Neste contexto, existe um risco muito grave de que venha a predominar um «nacionalismo das vacinas» ou uma «diplomacia das vacinas» que coloque, na linha da frente, os países mais ricos e mais poderosos. Não pretendemos seguir essa via. «Enquanto vacinamos as populações da Europa, estamos também firmemente empenhados em ajudar os nossos parceiros a vacinar as suas próprias populações, nomeadamente através da iniciativa global COVAX, de que a UE é o maior doador.

A nossa segunda grande prioridade multilateral para 2021 é, obviamente, a luta contra a crise climática, tema que será debatido durante a conferência COP 26 que terá lugar em Glasgow em novembro deste ano. Nunca vai existir uma vacina contra as alterações climáticas e temos de conseguir reduzir a curva de emissões o mais rapidamente possível.

 

«Nunca vai existir uma vacina contra as alterações climáticas e temos de conseguir reduzir a curva de emissões o mais rapidamente possível. »

 

A UE impôs a si própria o ambicioso objetivo de alcançar a neutralidade carbónica em 2050, enquanto a China tornou pública a sua intenção de alcançar o mesmo objetivo até 2060 e os Estados Unidos acabam de decidir voltar a aderir ao Acordo de Paris Deveriam impor, a si próprios, objetivos ambiciosos. É por demais urgente que a Índia, a Rússia, o Brasil e outros grandes poluidores adiram a este movimento e não pouparemos esforços para os convencer a fazê-lo.

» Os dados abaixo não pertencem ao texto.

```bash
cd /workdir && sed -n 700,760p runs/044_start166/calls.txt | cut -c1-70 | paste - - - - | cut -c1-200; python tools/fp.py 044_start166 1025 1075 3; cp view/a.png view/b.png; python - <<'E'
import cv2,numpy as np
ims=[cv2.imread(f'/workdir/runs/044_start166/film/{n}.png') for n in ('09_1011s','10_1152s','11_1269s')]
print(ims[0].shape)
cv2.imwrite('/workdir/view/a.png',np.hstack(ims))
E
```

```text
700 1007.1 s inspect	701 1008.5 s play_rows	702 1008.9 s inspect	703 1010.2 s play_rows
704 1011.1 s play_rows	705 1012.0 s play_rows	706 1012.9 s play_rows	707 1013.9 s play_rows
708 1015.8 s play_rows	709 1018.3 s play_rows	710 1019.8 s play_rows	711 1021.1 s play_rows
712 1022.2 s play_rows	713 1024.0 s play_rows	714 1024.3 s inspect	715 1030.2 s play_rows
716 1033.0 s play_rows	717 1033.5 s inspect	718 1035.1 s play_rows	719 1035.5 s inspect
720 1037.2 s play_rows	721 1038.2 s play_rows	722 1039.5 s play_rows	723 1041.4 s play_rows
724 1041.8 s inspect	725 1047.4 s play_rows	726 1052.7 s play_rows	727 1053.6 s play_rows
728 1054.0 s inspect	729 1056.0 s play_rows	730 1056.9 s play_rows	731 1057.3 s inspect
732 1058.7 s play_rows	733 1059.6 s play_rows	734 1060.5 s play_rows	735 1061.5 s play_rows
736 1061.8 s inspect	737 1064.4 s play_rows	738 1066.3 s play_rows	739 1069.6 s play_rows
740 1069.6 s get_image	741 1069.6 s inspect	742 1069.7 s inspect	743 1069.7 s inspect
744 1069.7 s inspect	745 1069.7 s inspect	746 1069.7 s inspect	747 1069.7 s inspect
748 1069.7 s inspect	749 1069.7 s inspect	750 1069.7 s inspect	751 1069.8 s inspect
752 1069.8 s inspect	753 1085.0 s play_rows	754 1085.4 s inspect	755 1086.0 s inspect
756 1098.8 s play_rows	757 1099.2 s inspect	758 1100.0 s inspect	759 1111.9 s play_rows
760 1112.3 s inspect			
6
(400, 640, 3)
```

Não vamos ter mãos a medir

Em suma, não vamos ter mãos a medir este ano se pretendemos fazer da Europa um verdadeiro protagonista na cena mundial. E isto já sem contar, obviamente, com eventuais crises que possam surgir inesperadamente, como foi o caso da pandemia de COVID-19 que eclodiu de forma tão estrondosa no ano passado.